ECLI:NL:CRVB:2021:792
Centrale Raad van Beroep
- Hoger beroep
- Rechtspraak.nl
Beoordeling van de mate van arbeidsongeschiktheid in het kader van de WIA en de geschiktheid van geselecteerde functies
In deze zaak heeft de Centrale Raad van Beroep op 8 april 2021 uitspraak gedaan in het hoger beroep van appellant tegen de beslissing van het Uwv over zijn arbeidsongeschiktheid. Appellant had zich ziekgemeld met klachten aan zijn rechterschouder en psychische klachten, en ontving een loongerelateerde WGA-uitkering. Na een herbeoordeling door het Uwv werd zijn arbeidsongeschiktheid vastgesteld op 41,59%, wat appellant betwistte. De rechtbank Midden-Nederland had eerder het beroep van appellant ongegrond verklaard, en appellant ging in hoger beroep.
De Raad beoordeelde of het Uwv de mate van arbeidsongeschiktheid terecht had vastgesteld.

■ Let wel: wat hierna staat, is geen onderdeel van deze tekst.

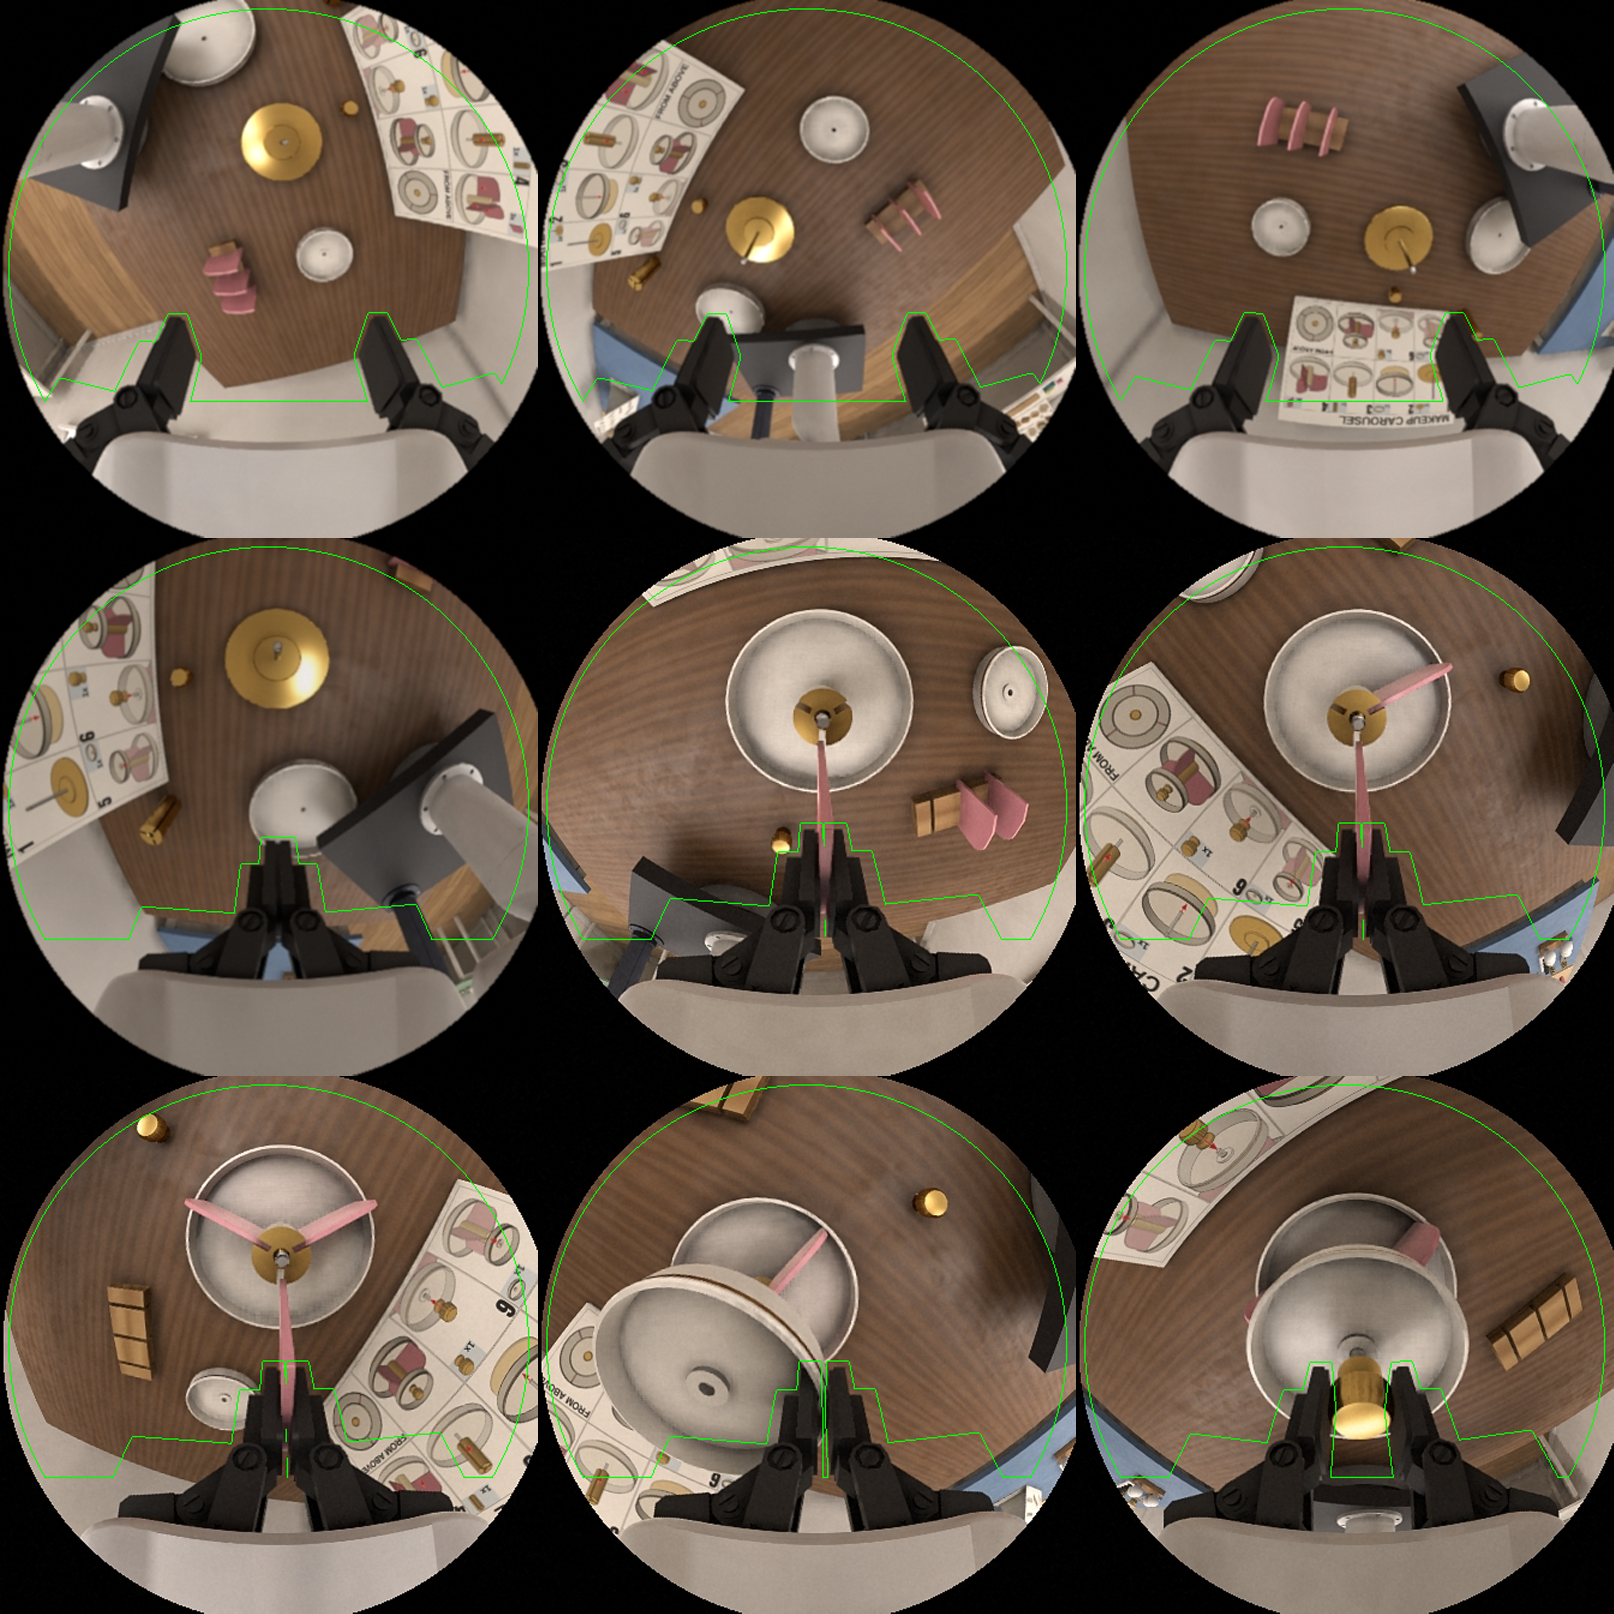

Appellant voerde aan dat er onvoldoende zorgvuldigheid was betracht in het onderzoek naar zijn psychische klachten en dat hij in aanmerking moest komen voor een urenbeperking. De Raad oordeelde dat de verzekeringsarts bezwaar en beroep de belastbaarheid van appellant adequaat had vastgesteld, en dat er geen reden was om te twijfelen aan de medische beoordeling. De Raad volgde de overwegingen van de rechtbank en concludeerde dat het hoger beroep niet slaagde. De uitspraak van de rechtbank werd bevestigd, en er werd geen veroordeling in proceskosten uitgesproken.